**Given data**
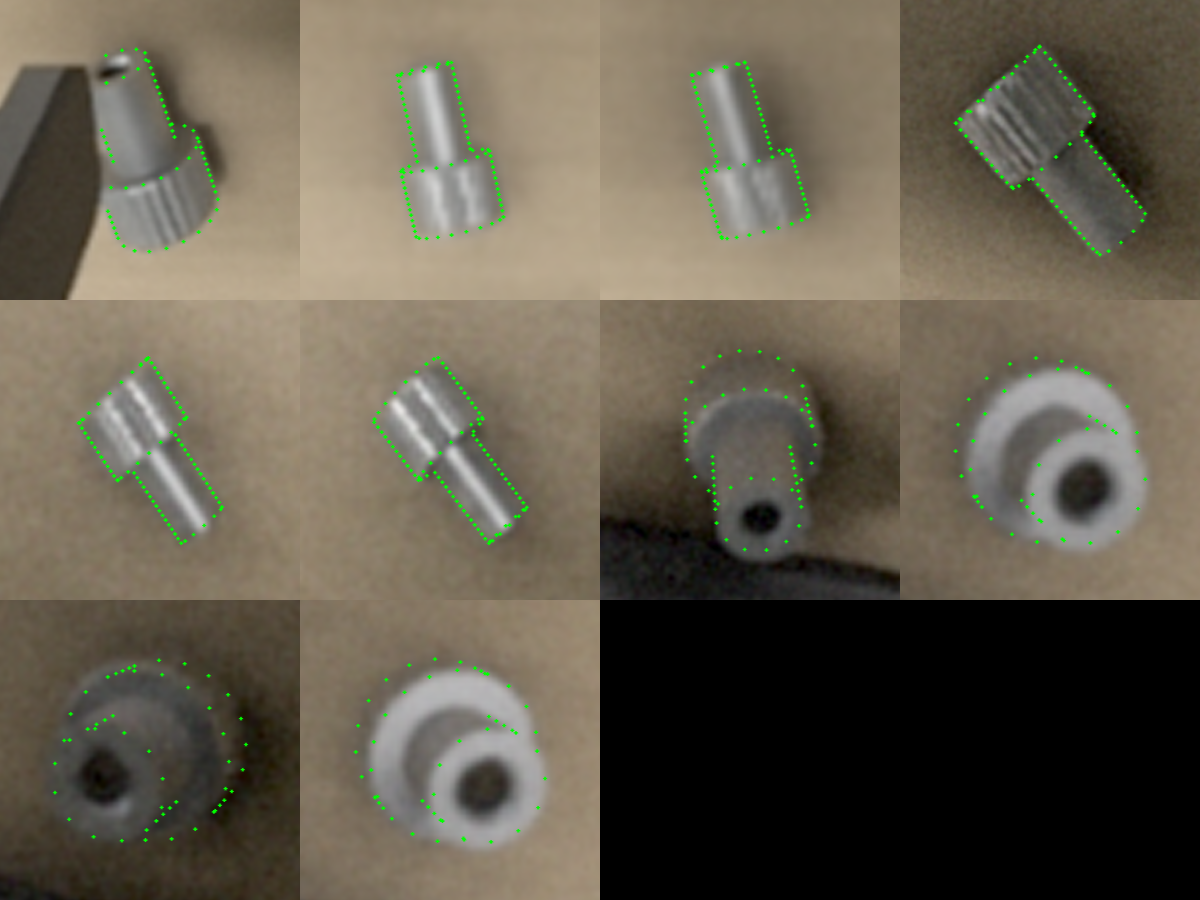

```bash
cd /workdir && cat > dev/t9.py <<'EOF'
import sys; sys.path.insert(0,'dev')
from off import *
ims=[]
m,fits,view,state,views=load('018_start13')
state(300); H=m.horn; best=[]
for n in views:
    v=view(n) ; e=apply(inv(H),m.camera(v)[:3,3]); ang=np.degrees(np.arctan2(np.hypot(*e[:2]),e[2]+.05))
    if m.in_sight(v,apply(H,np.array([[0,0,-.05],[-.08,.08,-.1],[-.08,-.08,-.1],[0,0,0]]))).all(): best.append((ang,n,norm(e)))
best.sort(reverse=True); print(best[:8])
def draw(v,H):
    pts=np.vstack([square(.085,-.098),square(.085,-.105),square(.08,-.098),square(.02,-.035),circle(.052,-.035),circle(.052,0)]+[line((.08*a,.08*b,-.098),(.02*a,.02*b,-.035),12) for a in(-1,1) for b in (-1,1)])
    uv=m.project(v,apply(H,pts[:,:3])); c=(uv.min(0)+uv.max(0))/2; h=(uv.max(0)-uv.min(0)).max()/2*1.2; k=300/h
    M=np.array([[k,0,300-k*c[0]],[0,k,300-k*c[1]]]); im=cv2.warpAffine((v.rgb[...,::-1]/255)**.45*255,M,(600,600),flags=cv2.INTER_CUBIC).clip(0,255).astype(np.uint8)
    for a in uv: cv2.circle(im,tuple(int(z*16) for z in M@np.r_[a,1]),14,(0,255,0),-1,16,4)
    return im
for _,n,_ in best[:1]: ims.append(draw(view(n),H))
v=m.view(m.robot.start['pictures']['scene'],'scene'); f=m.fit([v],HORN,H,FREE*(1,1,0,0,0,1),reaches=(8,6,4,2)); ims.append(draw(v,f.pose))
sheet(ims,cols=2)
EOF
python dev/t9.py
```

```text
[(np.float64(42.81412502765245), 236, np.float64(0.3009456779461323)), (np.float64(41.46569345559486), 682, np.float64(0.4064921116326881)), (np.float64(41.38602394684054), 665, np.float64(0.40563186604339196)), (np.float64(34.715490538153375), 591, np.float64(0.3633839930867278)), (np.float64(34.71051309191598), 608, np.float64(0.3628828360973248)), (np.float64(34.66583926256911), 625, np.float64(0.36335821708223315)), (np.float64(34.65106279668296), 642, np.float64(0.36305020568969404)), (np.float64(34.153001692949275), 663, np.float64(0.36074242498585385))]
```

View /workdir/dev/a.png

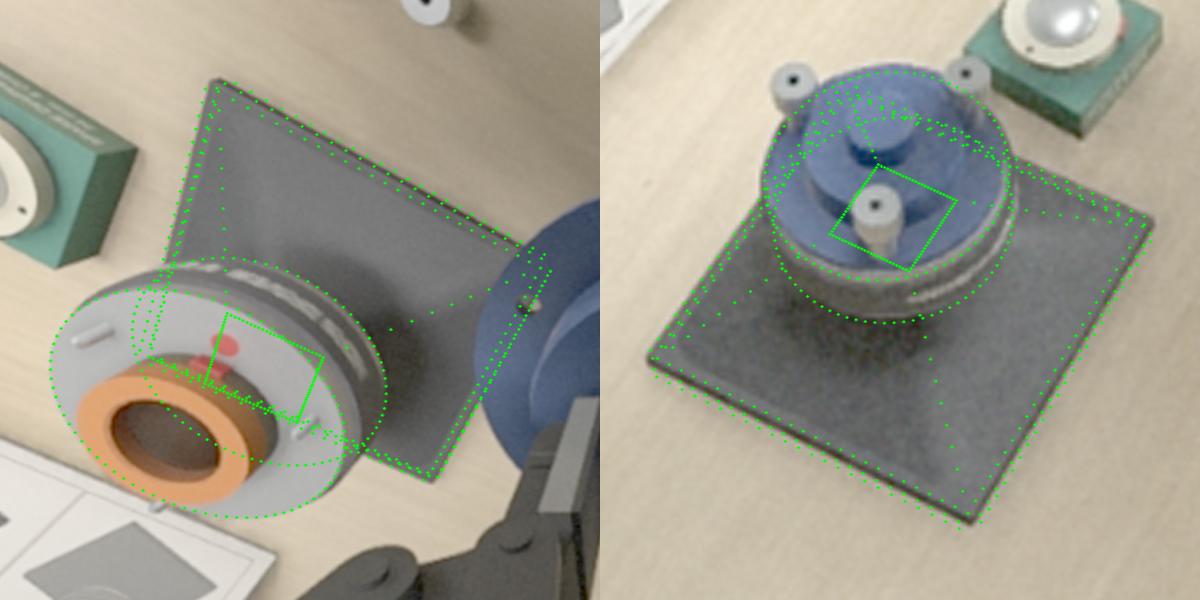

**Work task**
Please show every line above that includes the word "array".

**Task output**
    if m.in_sight(v,apply(H,np.array([[0,0,-.05],[-.08,.08,-.1],[-.08,-.08,-.1],[0,0,0]]))).all(): best.append((ang,n,norm(e)))
    M=np.array([[k,0,300-k*c[0]],[0,k,300-k*c[1]]]); im=cv2.warpAffine((v.rgb[...,::-1]/255)**.45*255,M,(600,600),flags=cv2.INTER_CUBIC).clip(0,255).astype(np.uint8)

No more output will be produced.